GRI reporting water indicators have been integrated into leading water management tools, such as the World Business Council on Sustainable Development (WBCSD) Global Water Tool, which indicates that these metrics are accepted as a de facto standard with regards to reporting on the issue. Consisting of an input sheet and an online map, the Global Water Tool allows companies to quickly and accurately gather data on key GRI water indicators and make management decisions to reduce their risks and maximize opportunities. Oversight and pilot testing of this new tool was provided by GRI and WBCSD Member Companies such as Alcan, Alcoa, Shell, Dow, Dupont, Rio Tinto, Lafarge, Holcim, Pepsico and Suez.

 

Lafarge, an international building materials company and piloter of this water tool, has worked to improve its water conservation and has introduced water recycling and closed loop cooling systems in its operations.
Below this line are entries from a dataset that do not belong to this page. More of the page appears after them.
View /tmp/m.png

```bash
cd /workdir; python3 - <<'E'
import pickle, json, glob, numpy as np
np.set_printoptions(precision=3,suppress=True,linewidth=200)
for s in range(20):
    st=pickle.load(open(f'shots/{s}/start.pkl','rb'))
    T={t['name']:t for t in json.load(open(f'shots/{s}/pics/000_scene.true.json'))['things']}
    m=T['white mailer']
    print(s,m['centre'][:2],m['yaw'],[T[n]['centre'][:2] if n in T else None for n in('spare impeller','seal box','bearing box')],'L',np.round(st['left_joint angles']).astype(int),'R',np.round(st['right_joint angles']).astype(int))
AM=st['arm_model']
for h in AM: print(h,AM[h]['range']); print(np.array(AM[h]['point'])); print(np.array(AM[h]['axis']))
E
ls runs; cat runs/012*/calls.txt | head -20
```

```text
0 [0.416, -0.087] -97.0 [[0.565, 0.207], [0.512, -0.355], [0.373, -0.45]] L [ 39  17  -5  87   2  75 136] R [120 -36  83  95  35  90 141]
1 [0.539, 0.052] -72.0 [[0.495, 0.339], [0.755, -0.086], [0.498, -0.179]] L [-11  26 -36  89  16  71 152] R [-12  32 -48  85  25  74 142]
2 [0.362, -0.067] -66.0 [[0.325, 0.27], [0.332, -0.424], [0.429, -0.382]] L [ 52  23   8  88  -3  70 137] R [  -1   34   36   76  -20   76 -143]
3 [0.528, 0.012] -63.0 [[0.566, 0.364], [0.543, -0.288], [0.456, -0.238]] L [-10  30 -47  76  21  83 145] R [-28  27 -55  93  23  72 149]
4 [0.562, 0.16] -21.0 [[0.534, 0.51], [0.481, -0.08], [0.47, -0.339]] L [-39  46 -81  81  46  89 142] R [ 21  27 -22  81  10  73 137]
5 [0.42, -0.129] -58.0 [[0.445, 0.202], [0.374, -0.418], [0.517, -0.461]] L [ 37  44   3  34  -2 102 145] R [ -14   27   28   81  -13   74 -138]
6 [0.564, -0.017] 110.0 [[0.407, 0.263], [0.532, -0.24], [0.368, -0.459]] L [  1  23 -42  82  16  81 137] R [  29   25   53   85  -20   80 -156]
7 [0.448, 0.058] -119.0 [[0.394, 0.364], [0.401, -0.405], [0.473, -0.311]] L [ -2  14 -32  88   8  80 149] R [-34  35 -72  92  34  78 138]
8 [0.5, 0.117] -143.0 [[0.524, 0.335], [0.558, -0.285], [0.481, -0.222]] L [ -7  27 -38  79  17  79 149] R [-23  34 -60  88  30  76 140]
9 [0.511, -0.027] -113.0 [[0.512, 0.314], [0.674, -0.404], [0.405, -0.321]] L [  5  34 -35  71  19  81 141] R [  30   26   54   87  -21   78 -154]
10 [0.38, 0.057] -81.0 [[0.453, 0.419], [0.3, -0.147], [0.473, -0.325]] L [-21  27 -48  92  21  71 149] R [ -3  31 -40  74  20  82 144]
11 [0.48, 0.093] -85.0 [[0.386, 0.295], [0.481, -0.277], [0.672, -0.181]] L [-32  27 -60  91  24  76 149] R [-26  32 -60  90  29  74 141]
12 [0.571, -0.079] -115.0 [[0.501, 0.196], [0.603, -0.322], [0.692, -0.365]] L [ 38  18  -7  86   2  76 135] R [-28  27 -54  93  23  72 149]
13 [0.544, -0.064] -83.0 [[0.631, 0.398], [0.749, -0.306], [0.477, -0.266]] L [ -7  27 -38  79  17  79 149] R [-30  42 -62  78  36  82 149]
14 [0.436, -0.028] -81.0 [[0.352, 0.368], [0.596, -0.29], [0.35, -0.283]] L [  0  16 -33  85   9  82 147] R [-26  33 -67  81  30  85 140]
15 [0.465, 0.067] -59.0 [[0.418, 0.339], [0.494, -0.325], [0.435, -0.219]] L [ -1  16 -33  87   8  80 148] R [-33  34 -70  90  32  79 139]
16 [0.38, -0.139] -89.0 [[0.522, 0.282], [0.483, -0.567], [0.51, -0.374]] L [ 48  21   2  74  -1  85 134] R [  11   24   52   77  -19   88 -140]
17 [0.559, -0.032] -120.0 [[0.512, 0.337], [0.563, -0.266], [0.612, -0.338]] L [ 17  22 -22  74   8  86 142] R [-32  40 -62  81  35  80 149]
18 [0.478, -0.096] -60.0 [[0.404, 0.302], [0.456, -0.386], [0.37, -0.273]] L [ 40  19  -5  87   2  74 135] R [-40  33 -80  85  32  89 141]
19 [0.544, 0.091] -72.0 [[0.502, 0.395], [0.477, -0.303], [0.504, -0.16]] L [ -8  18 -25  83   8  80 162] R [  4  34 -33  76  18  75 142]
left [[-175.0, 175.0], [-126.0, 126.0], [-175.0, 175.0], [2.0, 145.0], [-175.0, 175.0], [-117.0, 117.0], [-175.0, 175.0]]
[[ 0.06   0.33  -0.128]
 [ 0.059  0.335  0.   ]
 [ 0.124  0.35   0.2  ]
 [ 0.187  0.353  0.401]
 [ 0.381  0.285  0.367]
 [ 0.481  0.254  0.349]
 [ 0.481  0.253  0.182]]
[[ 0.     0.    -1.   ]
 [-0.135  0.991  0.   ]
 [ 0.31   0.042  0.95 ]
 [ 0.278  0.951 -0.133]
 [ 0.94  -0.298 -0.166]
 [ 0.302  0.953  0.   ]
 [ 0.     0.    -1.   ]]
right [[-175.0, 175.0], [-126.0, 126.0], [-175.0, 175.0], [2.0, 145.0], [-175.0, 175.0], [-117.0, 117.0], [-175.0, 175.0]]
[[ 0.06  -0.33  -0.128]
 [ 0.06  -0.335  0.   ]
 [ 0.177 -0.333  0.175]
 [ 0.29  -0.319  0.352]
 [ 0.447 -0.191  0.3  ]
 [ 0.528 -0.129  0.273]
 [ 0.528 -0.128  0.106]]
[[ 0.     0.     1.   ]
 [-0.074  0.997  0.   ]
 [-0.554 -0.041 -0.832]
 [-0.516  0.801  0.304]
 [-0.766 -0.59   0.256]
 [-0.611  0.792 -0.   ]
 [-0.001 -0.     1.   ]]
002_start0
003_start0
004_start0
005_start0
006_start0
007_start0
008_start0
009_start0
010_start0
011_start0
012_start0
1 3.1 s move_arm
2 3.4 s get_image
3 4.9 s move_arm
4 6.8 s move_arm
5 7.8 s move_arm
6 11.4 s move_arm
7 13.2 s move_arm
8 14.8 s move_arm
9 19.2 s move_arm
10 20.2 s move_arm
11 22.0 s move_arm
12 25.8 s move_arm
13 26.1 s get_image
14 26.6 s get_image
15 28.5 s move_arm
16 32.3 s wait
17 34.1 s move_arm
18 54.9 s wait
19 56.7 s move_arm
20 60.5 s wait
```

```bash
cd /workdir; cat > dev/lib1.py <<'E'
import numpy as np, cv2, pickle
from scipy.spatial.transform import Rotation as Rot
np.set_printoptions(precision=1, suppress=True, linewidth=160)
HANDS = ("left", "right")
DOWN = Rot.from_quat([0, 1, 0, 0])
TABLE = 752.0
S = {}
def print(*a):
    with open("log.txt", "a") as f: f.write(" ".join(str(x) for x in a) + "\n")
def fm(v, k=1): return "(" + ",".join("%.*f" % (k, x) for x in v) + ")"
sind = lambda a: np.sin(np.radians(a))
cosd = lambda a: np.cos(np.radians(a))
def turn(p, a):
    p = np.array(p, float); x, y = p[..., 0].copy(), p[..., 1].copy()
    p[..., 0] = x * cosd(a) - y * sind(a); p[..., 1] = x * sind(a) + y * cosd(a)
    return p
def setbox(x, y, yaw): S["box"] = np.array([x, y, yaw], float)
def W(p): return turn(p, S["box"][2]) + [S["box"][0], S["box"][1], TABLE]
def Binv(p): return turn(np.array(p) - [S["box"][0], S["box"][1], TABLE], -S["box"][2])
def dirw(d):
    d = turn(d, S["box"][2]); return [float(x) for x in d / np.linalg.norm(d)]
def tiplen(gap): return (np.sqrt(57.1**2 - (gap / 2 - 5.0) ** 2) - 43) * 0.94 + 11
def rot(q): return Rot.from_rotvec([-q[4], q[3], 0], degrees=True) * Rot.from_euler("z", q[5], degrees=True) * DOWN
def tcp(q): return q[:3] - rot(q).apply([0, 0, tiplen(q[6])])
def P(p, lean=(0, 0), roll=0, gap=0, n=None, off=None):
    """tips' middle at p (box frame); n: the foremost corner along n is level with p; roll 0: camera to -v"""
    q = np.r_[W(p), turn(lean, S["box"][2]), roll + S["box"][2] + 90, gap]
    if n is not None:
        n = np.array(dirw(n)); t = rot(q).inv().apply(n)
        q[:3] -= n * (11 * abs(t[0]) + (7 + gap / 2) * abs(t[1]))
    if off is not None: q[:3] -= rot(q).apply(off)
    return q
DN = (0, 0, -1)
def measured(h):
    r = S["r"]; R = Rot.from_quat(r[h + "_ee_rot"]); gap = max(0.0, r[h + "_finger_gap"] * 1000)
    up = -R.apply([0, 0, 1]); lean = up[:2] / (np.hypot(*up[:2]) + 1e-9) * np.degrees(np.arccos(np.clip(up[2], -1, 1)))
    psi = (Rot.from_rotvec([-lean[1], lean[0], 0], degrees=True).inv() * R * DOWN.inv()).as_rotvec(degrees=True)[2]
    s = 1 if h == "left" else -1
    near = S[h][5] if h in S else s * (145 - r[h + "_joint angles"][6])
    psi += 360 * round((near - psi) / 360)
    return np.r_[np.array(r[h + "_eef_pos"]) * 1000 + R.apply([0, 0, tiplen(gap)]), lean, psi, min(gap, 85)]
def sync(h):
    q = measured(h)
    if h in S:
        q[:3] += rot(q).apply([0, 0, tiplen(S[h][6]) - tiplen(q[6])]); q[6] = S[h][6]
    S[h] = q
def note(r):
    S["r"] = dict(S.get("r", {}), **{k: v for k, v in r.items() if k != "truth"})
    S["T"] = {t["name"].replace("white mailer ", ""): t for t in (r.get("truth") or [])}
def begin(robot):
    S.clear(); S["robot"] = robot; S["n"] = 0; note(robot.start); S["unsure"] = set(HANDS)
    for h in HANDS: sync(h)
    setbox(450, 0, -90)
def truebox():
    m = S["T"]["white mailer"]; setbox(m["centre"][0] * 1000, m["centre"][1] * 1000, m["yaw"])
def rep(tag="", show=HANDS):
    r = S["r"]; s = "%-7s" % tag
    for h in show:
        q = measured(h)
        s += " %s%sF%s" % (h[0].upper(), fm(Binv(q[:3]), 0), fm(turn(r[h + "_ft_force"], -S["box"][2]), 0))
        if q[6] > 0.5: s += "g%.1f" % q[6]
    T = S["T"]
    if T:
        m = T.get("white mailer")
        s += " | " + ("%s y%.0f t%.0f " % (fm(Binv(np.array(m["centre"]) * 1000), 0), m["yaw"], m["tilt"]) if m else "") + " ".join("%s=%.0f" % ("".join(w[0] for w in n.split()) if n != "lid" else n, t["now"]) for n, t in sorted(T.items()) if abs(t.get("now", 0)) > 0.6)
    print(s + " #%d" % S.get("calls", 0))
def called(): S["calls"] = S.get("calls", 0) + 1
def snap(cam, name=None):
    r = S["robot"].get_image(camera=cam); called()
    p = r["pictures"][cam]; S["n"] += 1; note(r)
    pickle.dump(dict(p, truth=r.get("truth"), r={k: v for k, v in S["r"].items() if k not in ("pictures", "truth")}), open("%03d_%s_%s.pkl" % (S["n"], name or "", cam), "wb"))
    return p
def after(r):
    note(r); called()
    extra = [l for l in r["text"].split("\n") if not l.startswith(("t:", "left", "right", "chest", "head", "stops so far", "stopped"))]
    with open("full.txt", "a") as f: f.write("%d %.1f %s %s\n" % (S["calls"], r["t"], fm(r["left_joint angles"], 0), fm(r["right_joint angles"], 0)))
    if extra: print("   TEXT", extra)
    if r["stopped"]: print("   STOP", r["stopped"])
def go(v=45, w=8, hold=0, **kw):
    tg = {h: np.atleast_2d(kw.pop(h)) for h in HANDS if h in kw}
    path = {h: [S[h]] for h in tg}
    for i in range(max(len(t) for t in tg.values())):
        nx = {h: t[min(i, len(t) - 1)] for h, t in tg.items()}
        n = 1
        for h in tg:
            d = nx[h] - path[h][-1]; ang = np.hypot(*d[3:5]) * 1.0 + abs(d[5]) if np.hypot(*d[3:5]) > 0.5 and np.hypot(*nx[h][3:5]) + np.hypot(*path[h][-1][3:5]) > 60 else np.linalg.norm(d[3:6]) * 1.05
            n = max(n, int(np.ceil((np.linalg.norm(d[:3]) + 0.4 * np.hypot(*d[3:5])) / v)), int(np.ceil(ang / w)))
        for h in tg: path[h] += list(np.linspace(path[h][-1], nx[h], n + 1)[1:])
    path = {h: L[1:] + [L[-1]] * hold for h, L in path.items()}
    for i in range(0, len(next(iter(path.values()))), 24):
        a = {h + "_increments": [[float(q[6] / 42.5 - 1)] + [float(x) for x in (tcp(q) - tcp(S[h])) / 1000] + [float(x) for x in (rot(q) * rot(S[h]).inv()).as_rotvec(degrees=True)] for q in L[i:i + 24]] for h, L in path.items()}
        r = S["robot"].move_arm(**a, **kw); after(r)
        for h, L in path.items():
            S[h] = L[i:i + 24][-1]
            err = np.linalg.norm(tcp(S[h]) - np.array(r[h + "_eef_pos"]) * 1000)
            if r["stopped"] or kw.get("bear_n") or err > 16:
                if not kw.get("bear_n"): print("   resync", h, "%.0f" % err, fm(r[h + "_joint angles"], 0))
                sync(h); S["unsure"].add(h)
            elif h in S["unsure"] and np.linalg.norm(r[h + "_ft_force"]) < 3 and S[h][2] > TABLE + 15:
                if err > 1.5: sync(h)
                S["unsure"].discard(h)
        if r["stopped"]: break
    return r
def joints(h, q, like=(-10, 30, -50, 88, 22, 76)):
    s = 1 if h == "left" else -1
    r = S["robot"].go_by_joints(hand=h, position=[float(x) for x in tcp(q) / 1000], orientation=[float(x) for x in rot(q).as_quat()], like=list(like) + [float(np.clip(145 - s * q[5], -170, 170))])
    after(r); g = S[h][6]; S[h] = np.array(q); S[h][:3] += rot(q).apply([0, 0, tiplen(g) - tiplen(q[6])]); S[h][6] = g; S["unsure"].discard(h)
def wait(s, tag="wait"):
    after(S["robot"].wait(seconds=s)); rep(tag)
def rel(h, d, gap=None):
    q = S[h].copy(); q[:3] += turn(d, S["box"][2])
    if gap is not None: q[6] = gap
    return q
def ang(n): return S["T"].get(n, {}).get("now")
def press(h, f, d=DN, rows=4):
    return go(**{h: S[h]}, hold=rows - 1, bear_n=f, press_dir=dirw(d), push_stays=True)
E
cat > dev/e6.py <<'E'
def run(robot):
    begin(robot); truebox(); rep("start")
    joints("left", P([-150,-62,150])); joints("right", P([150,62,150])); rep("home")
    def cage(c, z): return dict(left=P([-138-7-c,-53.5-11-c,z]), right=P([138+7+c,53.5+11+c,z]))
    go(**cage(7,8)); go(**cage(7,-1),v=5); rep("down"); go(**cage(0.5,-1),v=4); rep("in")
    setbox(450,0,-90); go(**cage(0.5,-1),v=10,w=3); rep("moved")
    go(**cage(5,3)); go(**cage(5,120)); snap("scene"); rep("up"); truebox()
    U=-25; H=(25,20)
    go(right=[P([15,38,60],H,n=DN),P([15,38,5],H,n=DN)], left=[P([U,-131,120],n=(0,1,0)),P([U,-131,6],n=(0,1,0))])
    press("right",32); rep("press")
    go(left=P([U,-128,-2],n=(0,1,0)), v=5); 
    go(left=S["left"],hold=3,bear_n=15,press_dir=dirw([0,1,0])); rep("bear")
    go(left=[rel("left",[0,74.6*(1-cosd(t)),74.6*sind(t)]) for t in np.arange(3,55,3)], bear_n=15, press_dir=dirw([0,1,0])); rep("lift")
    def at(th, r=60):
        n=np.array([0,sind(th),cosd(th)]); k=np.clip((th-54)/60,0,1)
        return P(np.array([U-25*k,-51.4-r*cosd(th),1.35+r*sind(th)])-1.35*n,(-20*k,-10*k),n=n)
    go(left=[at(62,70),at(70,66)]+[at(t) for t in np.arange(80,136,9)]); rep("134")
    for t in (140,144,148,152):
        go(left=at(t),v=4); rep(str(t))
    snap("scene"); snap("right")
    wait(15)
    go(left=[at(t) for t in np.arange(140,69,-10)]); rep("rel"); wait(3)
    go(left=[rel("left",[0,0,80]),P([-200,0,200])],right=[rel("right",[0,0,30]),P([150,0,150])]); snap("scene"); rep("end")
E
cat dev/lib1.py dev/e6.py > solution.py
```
Lafarge reports that they have achieved a 29% reduction in the amount of water consumed through cement manufacturing between 2000 and 2006. This goes to show water management and reporting around these indicators can benefit companies.

So reporting around water indicators holds water. It not only directly benefits the companies who choose to do so by resulting in improved water management and providing opportunities for all companies that reply on this valuable and scarce resource, but it also goes some way to mitigating the wider water crisis.